Нет, не удастся. Круг предательства замкнулся навеки. Теперь они разные
– владелец Крепости-На-Перекрёстке и мальчик из Западной Гавани. Да и
были ли они когда-то единым целым? Да, были. Но они абсолютно не похожи
теперь. Так мёртвое, высохшее дерево отличается от молодого деревца,
покрытого свежей зелёной листвой. Так отличается недавно выкованный
клинок от расколотого.
- Знаешь, - теперь Сирил, казалось, сквозь тьму пытался говорить с самим
Королём Теней, - Мы в чём-то похожи. Нас обоих принесли в жертву,
верно? Можно сказать много красивых слов – да только на самом деле все
эти титулы, награды – простая шелуха. Нас нет. Ни тебя, ни меня. Но
знаешь что? Я уничтожу тебя.
Тишина. Сирил же вновь усмехнулся, глядя на своё отражение:
- Знаешь, почему? Между нами всё-таки есть одно различие. Ты сам выбрал
свою судьбу. А я… я никогда не просил такой судьбы. Знаешь, если бы я
мог, я бы ушёл прочь. Вместе с… - имя предателя уже почти готово было
сорваться с губ, но юноша осёкся, понимая, что слова теперь уже
бесполезны.
- Знаешь… Я уничтожу тебя потому, что я верю: именно таково твоё
истинное желание. Я бы уж точно хотел, чтобы меня уничтожили. Сердце-то
всё равно уже сломали.
Никто не услышит этих слов. Да и они никому не предназначены. Тот, кто мог бы их услышать, давно уже мёртв.
Да, мёртв, и уже довольно долгое время, тот самый мальчишка из Западной
Гавани. Вместо него – лишь жалкое подобие, которое уже не жаждет
ничего, кроме смерти.
- Я сделаю им такое одолжение. Я подарю им их поганый мир… Но потом я хочу исчезнуть.
Исчезнуть, раствориться в пустоте… Да, пожалуй, это выход. Единственный выход для уже давно обратившейся в пепел души.

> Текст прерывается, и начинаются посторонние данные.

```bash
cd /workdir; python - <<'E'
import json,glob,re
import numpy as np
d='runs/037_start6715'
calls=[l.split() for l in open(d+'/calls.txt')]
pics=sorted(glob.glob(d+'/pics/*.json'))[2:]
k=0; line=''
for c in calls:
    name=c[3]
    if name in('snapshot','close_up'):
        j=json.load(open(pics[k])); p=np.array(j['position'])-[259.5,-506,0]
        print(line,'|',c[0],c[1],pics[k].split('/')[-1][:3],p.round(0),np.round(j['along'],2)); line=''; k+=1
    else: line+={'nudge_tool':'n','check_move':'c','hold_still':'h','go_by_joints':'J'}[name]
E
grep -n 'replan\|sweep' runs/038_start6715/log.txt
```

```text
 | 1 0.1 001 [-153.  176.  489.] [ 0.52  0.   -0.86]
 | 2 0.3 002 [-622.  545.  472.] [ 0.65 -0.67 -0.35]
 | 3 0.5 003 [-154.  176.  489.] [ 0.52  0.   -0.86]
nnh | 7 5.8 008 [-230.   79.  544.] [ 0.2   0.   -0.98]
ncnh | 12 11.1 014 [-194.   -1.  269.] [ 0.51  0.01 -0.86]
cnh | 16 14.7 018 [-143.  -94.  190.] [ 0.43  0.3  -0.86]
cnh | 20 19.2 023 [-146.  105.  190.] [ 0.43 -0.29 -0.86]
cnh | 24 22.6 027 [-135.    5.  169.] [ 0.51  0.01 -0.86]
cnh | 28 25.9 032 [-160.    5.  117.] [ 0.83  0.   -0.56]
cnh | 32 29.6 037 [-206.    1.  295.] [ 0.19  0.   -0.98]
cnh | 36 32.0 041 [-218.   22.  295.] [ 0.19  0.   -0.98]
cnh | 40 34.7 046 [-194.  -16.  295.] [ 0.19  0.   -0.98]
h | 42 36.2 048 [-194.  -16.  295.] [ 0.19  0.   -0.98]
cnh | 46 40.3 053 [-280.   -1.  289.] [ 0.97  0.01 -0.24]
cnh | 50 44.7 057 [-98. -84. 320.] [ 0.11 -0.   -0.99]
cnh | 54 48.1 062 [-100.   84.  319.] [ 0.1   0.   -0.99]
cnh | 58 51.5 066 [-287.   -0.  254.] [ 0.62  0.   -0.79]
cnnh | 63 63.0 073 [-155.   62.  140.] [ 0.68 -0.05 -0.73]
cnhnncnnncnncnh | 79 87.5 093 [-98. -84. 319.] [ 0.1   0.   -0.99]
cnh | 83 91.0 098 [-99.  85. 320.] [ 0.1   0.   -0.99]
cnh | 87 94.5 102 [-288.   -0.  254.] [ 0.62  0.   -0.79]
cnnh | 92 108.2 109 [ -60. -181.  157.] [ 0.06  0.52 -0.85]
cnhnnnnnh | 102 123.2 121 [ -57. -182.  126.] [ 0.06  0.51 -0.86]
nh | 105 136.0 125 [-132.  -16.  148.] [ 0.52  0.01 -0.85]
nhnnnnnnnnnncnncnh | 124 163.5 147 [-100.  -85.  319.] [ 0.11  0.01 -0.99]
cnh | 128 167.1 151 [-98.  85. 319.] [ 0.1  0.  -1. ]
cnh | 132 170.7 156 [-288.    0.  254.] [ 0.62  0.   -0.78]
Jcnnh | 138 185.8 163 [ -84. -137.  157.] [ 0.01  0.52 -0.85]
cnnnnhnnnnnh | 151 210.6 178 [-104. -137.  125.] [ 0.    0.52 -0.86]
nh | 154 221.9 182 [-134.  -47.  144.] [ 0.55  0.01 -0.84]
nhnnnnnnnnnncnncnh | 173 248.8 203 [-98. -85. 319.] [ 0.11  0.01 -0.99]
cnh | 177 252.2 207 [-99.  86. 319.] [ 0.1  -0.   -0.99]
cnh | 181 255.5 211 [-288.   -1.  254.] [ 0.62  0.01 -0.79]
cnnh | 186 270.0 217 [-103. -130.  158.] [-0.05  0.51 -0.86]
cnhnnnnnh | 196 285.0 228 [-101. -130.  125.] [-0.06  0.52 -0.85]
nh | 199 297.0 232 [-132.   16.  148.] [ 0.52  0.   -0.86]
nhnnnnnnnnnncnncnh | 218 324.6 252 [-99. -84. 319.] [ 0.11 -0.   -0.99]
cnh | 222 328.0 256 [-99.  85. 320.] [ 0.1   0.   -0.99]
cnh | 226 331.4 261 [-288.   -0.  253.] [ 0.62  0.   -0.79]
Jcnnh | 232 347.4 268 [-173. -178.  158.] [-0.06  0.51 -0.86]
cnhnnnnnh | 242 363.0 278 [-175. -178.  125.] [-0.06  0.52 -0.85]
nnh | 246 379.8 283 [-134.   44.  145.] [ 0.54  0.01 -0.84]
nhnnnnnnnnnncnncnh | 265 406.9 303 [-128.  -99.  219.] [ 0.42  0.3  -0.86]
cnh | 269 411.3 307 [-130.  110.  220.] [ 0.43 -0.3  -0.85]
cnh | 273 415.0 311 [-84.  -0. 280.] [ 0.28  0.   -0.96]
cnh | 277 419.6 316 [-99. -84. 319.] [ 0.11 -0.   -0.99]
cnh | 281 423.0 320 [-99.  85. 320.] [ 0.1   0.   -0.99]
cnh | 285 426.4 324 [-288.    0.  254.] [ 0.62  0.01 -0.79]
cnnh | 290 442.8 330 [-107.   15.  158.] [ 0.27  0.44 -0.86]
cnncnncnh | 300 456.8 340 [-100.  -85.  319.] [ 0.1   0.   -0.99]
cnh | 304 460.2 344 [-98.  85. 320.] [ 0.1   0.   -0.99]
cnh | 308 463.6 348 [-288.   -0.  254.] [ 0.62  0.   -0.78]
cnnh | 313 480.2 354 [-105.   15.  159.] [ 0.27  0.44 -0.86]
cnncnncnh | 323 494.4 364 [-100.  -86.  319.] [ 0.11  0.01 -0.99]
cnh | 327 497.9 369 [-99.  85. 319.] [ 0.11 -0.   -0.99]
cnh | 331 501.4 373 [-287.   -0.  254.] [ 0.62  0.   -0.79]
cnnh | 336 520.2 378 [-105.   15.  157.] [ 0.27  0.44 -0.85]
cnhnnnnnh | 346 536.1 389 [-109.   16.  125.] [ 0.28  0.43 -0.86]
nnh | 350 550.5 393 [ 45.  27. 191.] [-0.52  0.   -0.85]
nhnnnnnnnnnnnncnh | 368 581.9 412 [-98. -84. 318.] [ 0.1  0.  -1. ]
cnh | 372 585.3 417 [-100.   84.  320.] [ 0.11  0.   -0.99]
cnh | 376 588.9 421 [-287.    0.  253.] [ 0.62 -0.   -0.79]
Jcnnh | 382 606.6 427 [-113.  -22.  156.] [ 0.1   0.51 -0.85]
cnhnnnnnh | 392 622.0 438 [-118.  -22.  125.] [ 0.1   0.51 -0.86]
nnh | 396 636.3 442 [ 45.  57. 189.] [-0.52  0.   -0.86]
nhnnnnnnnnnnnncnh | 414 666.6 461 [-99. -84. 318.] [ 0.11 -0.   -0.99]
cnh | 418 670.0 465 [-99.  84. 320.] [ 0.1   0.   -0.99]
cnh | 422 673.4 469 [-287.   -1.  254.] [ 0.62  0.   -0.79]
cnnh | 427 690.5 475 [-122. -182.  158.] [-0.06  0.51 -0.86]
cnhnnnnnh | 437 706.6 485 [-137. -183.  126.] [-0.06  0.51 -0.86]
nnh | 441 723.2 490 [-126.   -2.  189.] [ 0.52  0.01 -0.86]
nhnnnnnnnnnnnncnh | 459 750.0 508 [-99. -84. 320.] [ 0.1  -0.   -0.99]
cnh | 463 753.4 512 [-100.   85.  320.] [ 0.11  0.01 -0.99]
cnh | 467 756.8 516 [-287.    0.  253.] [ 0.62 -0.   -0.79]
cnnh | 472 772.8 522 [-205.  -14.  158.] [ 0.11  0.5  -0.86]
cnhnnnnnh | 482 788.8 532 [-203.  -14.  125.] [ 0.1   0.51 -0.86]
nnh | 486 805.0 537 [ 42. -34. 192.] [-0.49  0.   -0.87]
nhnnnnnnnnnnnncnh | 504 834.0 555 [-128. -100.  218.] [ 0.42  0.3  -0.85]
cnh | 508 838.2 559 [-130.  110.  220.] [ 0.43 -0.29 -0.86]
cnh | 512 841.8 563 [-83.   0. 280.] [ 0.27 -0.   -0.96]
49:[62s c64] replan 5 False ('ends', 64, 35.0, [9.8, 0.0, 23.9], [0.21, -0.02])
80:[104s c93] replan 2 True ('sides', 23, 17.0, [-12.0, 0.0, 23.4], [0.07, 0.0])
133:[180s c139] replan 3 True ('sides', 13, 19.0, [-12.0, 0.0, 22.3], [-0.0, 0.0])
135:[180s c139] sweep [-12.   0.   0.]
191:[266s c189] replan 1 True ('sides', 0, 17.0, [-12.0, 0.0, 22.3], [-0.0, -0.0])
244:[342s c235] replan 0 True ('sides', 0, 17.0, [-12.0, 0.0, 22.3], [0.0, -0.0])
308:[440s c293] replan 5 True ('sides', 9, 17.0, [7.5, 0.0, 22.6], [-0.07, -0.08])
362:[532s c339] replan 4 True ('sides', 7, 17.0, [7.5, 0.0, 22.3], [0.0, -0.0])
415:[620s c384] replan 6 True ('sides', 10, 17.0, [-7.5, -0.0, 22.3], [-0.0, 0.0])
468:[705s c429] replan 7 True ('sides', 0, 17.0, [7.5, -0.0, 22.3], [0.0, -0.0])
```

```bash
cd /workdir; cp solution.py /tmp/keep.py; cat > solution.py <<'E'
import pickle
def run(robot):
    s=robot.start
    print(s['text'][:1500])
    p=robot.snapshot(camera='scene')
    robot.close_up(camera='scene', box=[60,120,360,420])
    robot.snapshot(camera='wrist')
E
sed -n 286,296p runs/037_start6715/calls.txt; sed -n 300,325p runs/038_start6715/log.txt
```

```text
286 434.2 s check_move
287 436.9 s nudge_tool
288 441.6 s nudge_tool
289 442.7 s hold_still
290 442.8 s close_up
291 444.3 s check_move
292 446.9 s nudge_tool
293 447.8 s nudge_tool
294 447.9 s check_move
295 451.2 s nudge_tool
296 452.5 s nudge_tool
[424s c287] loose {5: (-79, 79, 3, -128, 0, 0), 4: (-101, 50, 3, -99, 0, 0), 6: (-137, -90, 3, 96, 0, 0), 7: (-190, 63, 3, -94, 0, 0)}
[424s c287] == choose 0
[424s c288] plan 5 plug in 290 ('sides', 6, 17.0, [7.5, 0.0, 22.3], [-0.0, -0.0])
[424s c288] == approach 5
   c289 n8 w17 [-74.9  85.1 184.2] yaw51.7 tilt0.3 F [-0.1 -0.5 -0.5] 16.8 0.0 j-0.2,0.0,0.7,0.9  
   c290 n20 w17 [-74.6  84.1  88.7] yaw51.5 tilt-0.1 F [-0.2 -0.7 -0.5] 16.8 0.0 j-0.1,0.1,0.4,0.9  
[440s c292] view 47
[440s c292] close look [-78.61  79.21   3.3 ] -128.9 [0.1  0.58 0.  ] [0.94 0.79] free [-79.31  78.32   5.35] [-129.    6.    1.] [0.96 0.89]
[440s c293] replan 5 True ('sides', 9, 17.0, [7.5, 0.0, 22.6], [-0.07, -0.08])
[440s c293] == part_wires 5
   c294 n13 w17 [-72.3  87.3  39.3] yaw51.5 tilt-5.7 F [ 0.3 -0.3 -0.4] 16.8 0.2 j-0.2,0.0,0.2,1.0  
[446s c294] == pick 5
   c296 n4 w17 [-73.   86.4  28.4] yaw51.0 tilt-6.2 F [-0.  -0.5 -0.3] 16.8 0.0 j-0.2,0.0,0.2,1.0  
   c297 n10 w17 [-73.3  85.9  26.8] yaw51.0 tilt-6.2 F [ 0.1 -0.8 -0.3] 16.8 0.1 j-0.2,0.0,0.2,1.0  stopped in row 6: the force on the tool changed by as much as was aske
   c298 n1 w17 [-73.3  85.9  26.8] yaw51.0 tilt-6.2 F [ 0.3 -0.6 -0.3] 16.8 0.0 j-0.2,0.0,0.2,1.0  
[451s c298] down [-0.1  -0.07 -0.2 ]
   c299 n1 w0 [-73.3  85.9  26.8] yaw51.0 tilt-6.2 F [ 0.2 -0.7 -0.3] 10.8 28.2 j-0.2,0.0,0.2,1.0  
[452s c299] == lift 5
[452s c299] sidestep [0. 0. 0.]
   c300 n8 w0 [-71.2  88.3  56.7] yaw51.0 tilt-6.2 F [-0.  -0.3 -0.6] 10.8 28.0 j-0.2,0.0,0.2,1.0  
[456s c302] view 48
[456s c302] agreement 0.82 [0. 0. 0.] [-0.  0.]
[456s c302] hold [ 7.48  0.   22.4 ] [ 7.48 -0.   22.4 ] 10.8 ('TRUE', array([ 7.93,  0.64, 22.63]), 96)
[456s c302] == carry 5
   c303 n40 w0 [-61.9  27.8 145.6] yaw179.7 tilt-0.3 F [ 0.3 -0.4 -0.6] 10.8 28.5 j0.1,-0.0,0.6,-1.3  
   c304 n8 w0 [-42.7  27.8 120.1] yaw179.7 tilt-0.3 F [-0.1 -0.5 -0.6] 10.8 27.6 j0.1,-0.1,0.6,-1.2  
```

До крови закусив губу, Сирил с силой ударил кулаком по зеркалу – так,
что тонкое стекло треснуло. Расколотое отражение всё так же улыбалось
своему обладателю из темноты комнаты.
- Ведь ты же… - из памяти всплыл знакомый грубый голос, настороженный
взгляд жёлтых глаз, и Сирил закусил губу ещё сильнее, шепча, - Ведь ты
же не вернёшься, правда?
Единственный, кто мог понять. Единственный, кому можно было поверить.
Единственный, чья душа была так же сломлена, как душа самого Сирила. И
единственный, кто ещё мог пробудить в Сириле того самого мальчика из
Западной Гавани, которым он когда-то был…
Но он ушёл, ушёл вместе с рассветом. Растворился в его светлых, ослепительно-ярких лучах.
Сирил Э’Лин, Рыцарь Невервинтера и владелец Крепости-На-Перекрёстке, ненавидел рассвет.